Gulf and Arabian Sea, perhaps as high as fifty dollars per kilogram, or twenty to twenty-five times what a harvester might be paid in the desert for the same quantity. I decide to go into a souk to see if this is true.
When I enter the souk, I realize that there is one secret of frankincense commerce that I have already surmised: such a little thing, as diminutive and nearly as weightless as a single grain of wheat, is the perfect commodity to trade over long distances. Of course its economic and mythic value must be made to loom larger than the trade item itself, as well. This, I guess, has been the trade secret shared by most spice traders over the last four millennia: if you can, carry to the far corners of the earth something as light as a feather that can linger in one’s memory forever, but eschew anything as dull and as heavy as lead. In other words, whenever feasible, trade in potent fragrances and flavors, for they are the tangible corollaries of visions and dreams. They are intermediaries between the physical and spiritual domains, reminding us that there is more to the world that what we can absorb through our eyes.
These elusive things become deeply rooted in our imaginations, far more so than most material goods. For at least thirty-five hundred years, and perhaps for as long as fifty-five hundred years, incense, spices, and herbs have captured the human attention and imagination.12 They have not only been worth trading for, for some they have been worth dying for.
As the most protected harbor close to the Dhofar highlands, Salalah was one of those historic places where individuals lived for and occasionally died for frankincense. Its ruins sit on the edge of the coastal plain overlooking the Arabian Sea, sprawling over the site of the ancient trade center of Zhafar. Because it is just a short camel drive of eighteen miles from the highlands to this naturally protected harbor, the ports here have long attracted professions in addition to those of sailor and shipper.
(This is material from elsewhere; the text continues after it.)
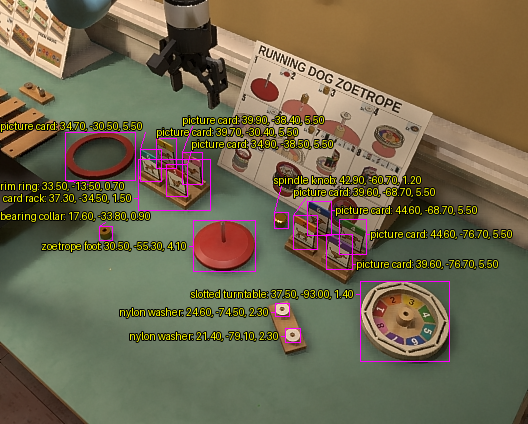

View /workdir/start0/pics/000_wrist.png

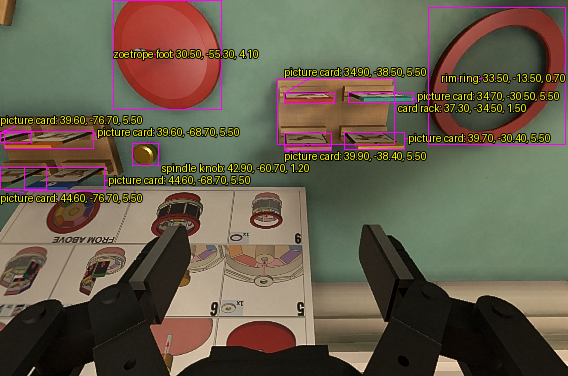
They have welcomed incense graders, incense makers, incense mixers, and carvers of incense smokers or censers called midkhān,13 as well as camel drovers and mule skinners of the kind that have brought aromatic goods in from the desert to the sea for upward of thirty-five hundred years.
Once I arrive in the city, it does not take me long to find Salalah’s largest souk, where all matter of things sacred and profane can be bought and sold, but where frankincense has long been the featured attraction. How could it not be? Once I approach the dozen or so shops that are constantly sending smoke up toward the heavens and out toward their prospective customers, I could hardly resist lingering there for a while.
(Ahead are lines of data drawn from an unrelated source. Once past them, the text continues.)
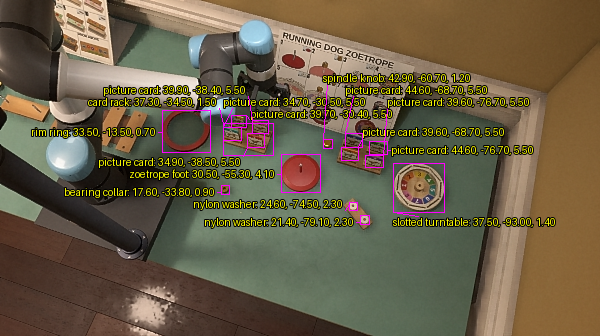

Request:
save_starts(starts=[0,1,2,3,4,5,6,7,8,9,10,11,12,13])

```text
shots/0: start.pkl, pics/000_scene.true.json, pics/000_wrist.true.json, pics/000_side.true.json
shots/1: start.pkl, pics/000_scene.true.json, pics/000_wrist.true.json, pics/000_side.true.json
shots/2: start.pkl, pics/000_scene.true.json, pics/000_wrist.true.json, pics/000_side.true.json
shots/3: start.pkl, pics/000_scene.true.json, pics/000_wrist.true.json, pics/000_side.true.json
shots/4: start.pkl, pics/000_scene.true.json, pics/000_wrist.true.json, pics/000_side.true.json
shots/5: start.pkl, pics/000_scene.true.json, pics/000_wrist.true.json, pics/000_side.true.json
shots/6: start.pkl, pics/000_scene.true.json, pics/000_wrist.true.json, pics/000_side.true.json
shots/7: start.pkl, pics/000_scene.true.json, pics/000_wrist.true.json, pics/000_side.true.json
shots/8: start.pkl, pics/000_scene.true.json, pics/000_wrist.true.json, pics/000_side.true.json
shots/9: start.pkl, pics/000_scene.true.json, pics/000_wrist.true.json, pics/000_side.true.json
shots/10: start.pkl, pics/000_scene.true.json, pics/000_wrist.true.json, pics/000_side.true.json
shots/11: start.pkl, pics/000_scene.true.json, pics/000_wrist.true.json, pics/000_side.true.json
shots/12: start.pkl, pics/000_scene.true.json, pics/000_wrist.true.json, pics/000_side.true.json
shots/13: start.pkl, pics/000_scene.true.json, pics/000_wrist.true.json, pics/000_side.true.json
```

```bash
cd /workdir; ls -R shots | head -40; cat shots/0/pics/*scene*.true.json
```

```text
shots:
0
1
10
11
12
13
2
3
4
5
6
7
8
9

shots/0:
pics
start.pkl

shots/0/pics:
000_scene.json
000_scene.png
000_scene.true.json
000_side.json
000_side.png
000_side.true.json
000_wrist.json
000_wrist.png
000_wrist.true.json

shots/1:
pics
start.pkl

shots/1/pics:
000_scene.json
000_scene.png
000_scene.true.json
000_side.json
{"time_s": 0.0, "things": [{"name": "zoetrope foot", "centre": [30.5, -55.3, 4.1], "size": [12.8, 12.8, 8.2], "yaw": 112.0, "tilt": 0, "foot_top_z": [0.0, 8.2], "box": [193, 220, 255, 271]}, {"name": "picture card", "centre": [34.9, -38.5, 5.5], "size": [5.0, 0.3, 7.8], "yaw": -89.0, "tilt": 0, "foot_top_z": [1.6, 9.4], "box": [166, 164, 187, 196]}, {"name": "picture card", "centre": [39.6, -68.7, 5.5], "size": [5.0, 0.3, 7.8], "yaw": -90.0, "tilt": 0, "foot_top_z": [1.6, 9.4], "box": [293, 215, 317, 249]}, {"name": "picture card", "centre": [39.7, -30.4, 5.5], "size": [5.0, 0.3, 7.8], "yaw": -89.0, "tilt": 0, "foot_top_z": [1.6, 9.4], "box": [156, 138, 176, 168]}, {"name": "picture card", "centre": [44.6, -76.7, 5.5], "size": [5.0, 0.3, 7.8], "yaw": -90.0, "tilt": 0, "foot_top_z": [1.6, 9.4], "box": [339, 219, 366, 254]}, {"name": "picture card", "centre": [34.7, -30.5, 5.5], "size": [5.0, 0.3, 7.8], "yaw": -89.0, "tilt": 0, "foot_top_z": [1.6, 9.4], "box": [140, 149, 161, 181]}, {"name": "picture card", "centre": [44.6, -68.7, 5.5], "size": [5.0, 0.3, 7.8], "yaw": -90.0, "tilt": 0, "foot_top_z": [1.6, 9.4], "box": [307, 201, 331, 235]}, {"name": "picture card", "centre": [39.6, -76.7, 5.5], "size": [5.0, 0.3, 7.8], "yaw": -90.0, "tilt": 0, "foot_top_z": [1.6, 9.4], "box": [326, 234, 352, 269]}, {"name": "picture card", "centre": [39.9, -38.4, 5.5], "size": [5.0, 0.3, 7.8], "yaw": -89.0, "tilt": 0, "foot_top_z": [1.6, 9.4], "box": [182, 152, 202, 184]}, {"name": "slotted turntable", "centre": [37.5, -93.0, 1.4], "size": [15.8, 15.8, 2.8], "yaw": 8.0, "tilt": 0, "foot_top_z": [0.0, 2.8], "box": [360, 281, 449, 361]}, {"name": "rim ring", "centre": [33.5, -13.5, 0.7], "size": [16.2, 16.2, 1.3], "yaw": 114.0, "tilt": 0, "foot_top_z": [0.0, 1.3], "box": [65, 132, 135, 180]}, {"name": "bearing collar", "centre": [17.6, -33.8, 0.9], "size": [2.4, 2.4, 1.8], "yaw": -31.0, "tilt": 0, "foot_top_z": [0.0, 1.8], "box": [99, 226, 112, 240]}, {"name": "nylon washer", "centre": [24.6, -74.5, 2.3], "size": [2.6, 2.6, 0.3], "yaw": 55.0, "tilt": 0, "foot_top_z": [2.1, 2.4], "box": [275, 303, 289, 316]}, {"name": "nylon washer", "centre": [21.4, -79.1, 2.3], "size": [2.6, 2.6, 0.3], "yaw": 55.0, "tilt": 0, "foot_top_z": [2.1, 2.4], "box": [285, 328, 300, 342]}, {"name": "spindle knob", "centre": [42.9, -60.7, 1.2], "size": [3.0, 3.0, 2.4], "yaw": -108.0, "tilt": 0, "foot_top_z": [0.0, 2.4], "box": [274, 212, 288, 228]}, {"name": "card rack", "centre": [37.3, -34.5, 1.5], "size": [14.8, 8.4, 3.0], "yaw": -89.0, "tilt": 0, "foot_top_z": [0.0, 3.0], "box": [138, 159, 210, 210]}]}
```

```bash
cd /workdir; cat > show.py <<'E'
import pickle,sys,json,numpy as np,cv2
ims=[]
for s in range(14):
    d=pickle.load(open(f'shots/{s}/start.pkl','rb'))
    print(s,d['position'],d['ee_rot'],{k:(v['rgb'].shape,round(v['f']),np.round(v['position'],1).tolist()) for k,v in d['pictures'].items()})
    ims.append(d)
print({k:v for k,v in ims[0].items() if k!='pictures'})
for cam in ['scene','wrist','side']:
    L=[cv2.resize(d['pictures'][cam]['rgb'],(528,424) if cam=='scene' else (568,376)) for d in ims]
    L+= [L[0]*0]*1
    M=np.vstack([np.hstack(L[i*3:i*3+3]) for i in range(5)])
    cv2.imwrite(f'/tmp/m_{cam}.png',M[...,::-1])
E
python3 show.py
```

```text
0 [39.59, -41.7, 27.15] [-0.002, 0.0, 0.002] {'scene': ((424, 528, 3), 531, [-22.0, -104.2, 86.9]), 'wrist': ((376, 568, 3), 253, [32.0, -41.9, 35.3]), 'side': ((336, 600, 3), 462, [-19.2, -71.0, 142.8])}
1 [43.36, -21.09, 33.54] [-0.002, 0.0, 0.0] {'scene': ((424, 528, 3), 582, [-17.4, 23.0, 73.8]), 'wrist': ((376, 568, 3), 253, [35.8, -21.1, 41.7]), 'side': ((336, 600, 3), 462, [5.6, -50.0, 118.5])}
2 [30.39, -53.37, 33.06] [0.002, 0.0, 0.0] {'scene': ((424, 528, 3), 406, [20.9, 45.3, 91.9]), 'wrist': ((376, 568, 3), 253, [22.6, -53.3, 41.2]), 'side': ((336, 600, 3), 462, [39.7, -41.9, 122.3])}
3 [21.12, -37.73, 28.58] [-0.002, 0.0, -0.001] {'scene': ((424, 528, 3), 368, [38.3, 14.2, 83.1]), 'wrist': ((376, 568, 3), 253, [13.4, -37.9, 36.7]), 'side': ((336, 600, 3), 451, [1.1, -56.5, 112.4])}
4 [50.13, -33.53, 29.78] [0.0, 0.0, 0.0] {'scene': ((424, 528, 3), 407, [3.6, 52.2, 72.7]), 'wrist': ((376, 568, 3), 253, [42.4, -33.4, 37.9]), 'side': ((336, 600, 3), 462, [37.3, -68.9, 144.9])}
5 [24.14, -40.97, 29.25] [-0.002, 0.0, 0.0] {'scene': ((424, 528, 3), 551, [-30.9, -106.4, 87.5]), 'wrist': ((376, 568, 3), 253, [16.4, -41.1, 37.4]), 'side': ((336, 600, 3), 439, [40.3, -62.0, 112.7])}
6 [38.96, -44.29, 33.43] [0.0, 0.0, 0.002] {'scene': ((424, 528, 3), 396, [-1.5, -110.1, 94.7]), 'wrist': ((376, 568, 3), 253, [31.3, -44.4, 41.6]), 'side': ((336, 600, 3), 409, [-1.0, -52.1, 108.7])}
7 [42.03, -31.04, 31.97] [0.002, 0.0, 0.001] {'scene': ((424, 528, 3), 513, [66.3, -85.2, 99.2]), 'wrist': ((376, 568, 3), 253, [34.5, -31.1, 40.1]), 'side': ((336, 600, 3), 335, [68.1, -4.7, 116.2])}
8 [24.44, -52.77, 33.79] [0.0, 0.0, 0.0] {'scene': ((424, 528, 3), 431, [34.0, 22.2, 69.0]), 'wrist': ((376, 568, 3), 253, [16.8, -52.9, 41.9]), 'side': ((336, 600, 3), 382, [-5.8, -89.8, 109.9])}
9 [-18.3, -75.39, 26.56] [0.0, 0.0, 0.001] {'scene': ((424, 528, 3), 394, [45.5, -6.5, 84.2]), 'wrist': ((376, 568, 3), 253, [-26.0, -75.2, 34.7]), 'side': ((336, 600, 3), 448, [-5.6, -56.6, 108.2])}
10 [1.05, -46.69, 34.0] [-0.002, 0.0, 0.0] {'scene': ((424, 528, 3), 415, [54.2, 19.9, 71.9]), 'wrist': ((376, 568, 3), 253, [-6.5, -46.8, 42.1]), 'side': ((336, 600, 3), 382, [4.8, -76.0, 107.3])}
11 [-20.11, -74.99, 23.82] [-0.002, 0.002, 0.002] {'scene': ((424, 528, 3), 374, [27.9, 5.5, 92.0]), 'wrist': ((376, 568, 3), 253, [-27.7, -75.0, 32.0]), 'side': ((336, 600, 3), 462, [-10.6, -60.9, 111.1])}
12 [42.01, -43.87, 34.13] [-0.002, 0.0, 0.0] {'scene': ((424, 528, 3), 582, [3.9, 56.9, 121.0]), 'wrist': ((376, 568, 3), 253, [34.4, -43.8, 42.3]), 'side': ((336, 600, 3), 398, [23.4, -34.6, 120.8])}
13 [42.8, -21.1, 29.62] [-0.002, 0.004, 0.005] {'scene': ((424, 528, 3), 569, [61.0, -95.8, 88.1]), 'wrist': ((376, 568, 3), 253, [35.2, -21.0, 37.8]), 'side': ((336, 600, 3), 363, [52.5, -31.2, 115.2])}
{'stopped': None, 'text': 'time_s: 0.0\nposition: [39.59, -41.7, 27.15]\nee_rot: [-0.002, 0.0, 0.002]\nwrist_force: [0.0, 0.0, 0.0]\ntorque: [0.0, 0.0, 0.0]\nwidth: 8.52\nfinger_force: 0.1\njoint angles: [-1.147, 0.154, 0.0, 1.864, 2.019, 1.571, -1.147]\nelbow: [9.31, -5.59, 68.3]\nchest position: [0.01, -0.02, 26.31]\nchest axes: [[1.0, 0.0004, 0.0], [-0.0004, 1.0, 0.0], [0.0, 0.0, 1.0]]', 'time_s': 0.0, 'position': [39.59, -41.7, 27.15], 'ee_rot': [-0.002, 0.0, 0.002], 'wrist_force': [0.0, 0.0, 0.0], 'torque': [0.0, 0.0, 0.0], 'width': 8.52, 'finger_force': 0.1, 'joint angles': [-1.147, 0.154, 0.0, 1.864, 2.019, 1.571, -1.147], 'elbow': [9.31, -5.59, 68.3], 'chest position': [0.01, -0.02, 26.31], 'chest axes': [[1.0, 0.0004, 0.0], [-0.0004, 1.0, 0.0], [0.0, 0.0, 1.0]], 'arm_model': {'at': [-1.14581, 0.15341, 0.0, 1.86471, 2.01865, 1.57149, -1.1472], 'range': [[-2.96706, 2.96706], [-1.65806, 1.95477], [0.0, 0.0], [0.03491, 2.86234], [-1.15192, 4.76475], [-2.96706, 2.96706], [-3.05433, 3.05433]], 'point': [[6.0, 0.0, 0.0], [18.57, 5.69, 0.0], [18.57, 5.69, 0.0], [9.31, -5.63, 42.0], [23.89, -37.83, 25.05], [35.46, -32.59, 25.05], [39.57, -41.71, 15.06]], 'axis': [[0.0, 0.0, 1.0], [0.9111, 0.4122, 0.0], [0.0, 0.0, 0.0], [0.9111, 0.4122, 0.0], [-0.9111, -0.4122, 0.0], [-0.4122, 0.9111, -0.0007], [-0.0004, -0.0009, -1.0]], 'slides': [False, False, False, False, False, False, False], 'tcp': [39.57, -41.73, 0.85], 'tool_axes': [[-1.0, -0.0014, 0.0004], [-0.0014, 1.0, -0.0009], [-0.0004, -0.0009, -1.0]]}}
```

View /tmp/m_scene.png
The shops are small and rather gaudy and glitzy, but they are far more elegant than most spice shops in other Middle Eastern souks. Incense burns while some scratchy recordings of Arabic music play on loudspeakers. I had assumed that one could only purchase frankincense here, but myrrh, sandalwood, and musk are also on sale. In fact, I count dozens of kinds of incense, native perfumes, and aromatic herbs being offered, not merely to tourists but to Omanis as well.
It may be a leap for a Westerner to make, but in the southern reaches of the Arabian Peninsula, incense is regarded as a form of nourishment. There are recipes for over two dozen incense mixtures and herbal scents included in Al-Azaf, the most popular Omani cookbook in shops and marketplaces.14 Those recipes bring together oud (aloe wood) oil with black musk, ambergris with sandalwood, saffron with snails, cloves with rose water, blending them into various divinely fragrant concoctions. But among all of the aromatics sold in the souk, frankincense is the one that they let stand alone. A soloist, its olfactory melody is too heavenly for Omanis to ever want it to be overdubbed.
Synesthesia. As I walk in and out of incense shops that share the same open corridor, I begin to feel as if I am stoned, for my senses are being bombarded with a mix of images unlike anything they had ever experienced before. This is literally a land of smoke and mirrors. The mirrors are placed to make the shops appear larger, to multiply the colored lights, and to catch the whirls of smoke rising from clay incense burners. Nearly every incense shop is stocked with fashionably shaped aspirators and decanters of perfumes, censers and smokers, rustic bags of dried incense, and bowls with glistening samples of both. But added to that is the harmonic intensity of oud music, voices speaking a dozen languages, and the memorable profiles of women in brilliantly colored silk gowns, dazzling jewelry, and gorgeous scarves. As half a dozen kinds of smoke from incense gradually fill my lungs, the world glimmering before me begins to seem like an illusion.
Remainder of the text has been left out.